A caridade de Cristo nos faz um com ele e, por isso já não carregamos mais o peso de termos o outro como inimigo. “O outro não é o meu inferno”, como declarou o filósofo Sartre, fazendo referência à questão da liberdade. Cristo nos redimiu de todo pecado e também redimiu o amor que escravo estava dos prazeres carnais. “O amor erótico” (Eros) é também belo, mas quando revestido do “amor agápico”, irradia a sua força que faz sublimar os relacionamentos e todo o Ser.
Sair do casulo é sempre um movimento delicado e até doloroso muitas vezes, mas se feito em Deus, certamente nossa vida viverá relacionamentos novos. A caridade fraterna guiada pela Providência de Deus nos faz perceber também aqueles com quem queremos partilhar mais de perto as nossas dores e alegrias, os nossos segredos, a vida de Deus que vai moldando a nossa. Cristo nos mostrou que é uma necessidade do coração do homem partilhar a vida com os outros e, de forma especial, com alguns mais próximos.
Ajude-nos, Senhor, a sairmos dos nossos casulos, ainda que nos custe muito, nos custe o perder o que é lícito, a renúncia ou ainda aquela experiência de ser exposto diante dos outros, dos irmãos. O verdadeiro amor é aquele que provém da amizade contigo. Dá-nos a graça de sairmos de nossos mundos, traumas e medos para manifestar a vitória do teu amor aos homens, vitória do teu amor também na construção de relacionamentos castos e fecundos . O teu amor renova o sentido da vida e nos disponibiliza para o exercício existencial do amar até o extremo! “Assim como o Pai me amou, também eu vos amei. Permanecei em meu amor… Ninguém tem maior amor do que aquele que dá a vida por seus amigos” (Jo 15,9.13).

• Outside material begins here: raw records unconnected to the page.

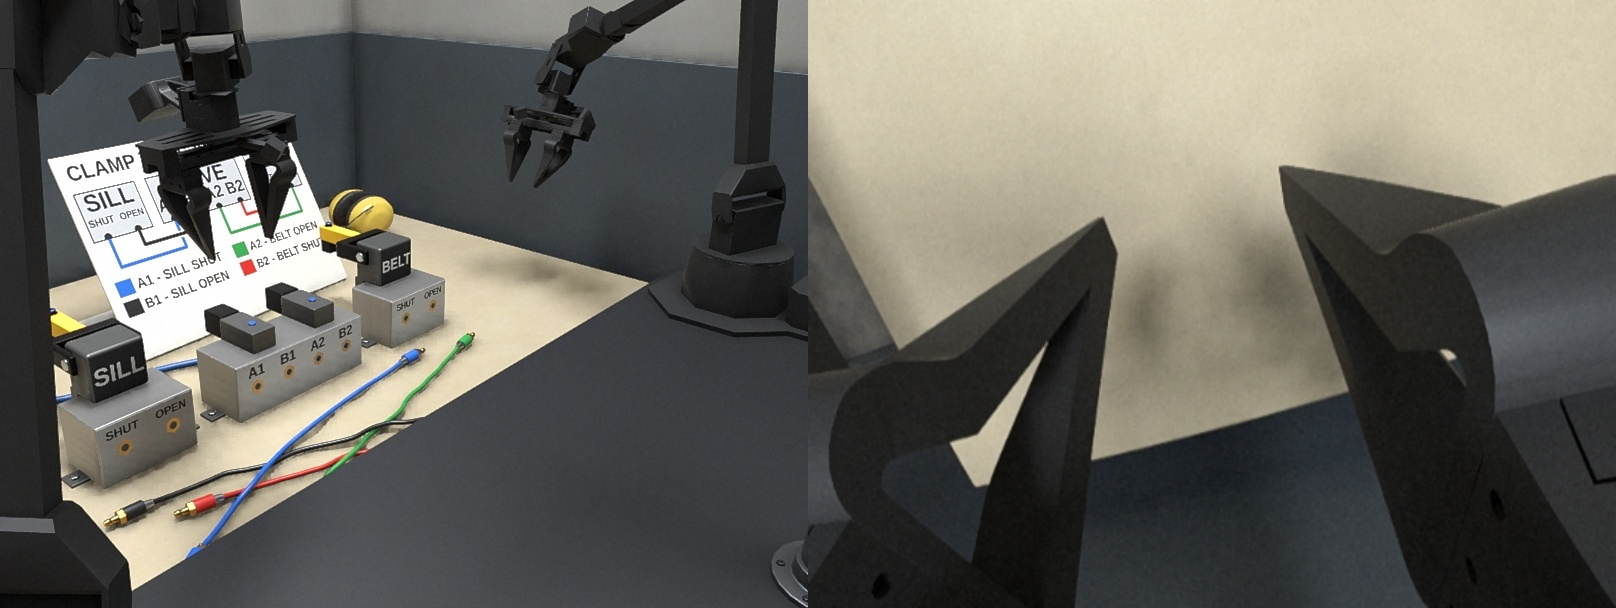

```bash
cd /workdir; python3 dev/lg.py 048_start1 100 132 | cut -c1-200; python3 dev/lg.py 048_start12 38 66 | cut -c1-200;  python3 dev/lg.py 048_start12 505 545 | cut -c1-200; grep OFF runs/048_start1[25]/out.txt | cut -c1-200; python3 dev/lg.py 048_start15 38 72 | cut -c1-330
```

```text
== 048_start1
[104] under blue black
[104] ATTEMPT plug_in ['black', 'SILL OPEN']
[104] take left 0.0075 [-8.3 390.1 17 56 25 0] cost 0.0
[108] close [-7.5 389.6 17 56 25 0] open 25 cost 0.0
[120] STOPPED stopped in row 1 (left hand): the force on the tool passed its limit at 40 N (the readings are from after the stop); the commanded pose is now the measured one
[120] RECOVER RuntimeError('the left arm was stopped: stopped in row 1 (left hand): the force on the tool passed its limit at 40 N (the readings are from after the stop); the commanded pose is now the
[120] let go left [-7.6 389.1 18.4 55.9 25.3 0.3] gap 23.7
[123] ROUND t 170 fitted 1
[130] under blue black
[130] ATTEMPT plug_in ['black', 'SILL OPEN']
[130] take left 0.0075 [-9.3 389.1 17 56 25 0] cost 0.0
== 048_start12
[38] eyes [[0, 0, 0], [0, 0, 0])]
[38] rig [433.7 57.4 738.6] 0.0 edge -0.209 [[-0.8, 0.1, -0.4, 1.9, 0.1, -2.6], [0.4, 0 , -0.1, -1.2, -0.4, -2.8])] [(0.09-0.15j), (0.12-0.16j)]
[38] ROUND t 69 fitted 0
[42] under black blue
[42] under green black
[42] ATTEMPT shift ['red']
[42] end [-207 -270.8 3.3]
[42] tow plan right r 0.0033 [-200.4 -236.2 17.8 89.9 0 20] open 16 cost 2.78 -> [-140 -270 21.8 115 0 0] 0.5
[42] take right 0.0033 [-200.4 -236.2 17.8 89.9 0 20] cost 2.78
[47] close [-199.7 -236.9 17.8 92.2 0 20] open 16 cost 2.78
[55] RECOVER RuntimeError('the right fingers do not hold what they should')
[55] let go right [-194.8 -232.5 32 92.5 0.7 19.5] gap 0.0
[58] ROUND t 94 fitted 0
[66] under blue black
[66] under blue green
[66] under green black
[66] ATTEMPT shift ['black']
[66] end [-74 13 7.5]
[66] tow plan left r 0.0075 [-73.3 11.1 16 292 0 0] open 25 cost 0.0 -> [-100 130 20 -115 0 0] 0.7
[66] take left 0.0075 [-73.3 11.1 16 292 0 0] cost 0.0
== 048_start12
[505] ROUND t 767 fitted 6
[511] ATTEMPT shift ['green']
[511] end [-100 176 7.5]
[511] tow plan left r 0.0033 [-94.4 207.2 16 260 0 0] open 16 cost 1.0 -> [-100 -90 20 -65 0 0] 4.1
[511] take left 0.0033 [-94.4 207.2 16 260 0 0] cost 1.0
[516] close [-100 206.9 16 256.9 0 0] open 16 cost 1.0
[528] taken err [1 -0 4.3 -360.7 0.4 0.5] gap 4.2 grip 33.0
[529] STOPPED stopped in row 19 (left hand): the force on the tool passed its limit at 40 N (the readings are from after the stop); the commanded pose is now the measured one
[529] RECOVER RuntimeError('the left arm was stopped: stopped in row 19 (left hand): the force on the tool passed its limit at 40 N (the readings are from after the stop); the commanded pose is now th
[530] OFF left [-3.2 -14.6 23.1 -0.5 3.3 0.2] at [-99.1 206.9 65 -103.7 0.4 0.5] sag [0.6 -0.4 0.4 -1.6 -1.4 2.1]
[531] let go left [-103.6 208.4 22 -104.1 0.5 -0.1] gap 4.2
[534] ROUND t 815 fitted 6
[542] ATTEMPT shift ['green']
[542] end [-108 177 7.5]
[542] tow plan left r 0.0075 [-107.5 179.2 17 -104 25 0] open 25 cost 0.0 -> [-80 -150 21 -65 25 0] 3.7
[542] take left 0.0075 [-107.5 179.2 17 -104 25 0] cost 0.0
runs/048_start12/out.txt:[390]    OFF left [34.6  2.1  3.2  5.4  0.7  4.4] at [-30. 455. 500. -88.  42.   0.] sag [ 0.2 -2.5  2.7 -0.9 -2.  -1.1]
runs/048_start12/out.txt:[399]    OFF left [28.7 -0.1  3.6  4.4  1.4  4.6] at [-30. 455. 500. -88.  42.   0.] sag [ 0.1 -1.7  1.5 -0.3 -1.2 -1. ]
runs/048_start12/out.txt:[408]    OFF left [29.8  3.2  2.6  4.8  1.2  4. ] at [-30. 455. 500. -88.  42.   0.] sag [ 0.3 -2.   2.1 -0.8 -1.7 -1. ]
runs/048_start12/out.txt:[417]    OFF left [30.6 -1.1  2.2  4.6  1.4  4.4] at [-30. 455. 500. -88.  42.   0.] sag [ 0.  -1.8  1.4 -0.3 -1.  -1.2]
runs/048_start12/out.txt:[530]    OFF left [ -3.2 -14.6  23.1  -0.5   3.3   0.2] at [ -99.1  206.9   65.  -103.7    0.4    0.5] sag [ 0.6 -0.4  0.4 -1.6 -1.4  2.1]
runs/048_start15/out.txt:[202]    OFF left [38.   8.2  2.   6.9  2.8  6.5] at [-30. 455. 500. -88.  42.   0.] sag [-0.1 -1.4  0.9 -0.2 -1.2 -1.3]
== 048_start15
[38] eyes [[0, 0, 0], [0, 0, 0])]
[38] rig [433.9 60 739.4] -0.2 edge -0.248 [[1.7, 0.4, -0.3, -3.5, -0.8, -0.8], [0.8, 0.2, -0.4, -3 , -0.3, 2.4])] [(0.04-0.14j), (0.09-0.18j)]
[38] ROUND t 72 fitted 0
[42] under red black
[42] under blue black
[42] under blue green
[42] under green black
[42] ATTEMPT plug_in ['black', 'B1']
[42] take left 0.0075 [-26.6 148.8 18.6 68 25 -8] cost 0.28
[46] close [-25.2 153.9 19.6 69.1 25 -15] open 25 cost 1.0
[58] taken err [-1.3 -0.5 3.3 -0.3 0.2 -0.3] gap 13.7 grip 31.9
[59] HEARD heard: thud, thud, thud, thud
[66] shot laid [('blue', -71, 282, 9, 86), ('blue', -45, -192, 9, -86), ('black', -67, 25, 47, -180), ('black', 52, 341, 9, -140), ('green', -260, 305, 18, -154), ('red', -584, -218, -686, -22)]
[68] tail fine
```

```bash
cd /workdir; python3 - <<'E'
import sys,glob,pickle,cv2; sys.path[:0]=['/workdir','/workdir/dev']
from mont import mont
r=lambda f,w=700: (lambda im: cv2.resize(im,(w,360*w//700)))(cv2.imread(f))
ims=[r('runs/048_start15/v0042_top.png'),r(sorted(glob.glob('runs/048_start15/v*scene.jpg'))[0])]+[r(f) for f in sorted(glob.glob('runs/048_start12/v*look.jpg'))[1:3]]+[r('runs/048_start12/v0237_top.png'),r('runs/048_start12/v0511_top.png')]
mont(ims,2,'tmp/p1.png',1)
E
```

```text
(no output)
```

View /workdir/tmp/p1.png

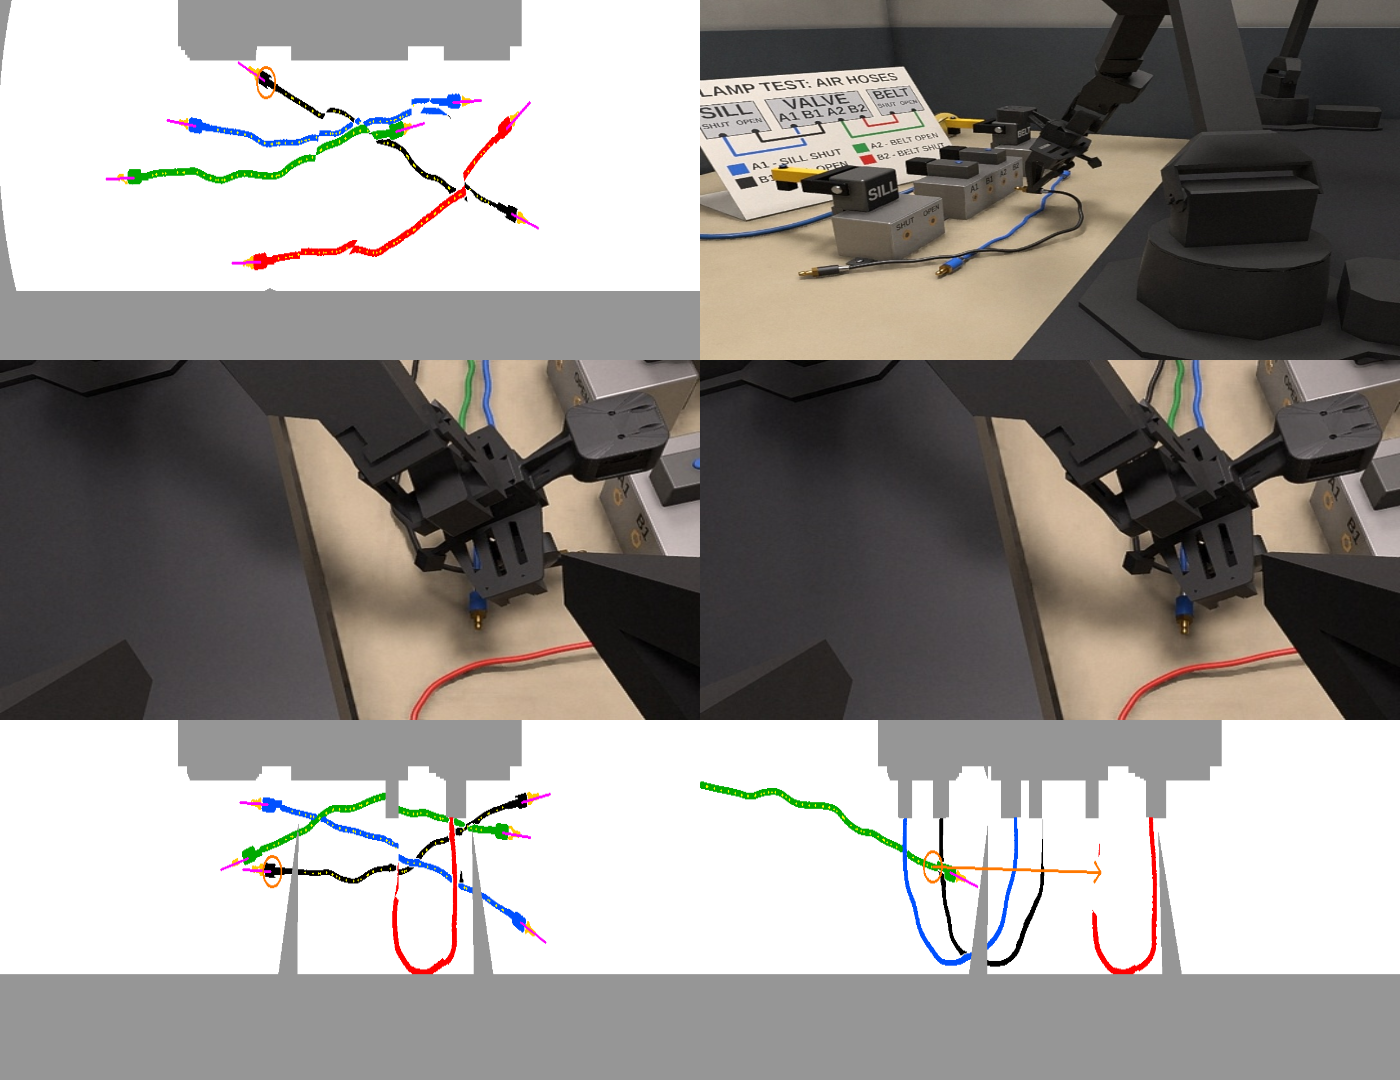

Para gerar vida é preciso morrer pra si mesmo, é preciso sair do casulo.
(* As citações referentes às Regras de Vida Shalom/RVSh, são encontradas no texto antigo, anterior aos Escritos. Portanto, acessível somente aos membros da Comunidade Católica Shalom) – “Fio de Ouro. Maria Emmir e Dra. Sílvia Lemos, Edições Shalom, Fortaleza/CE.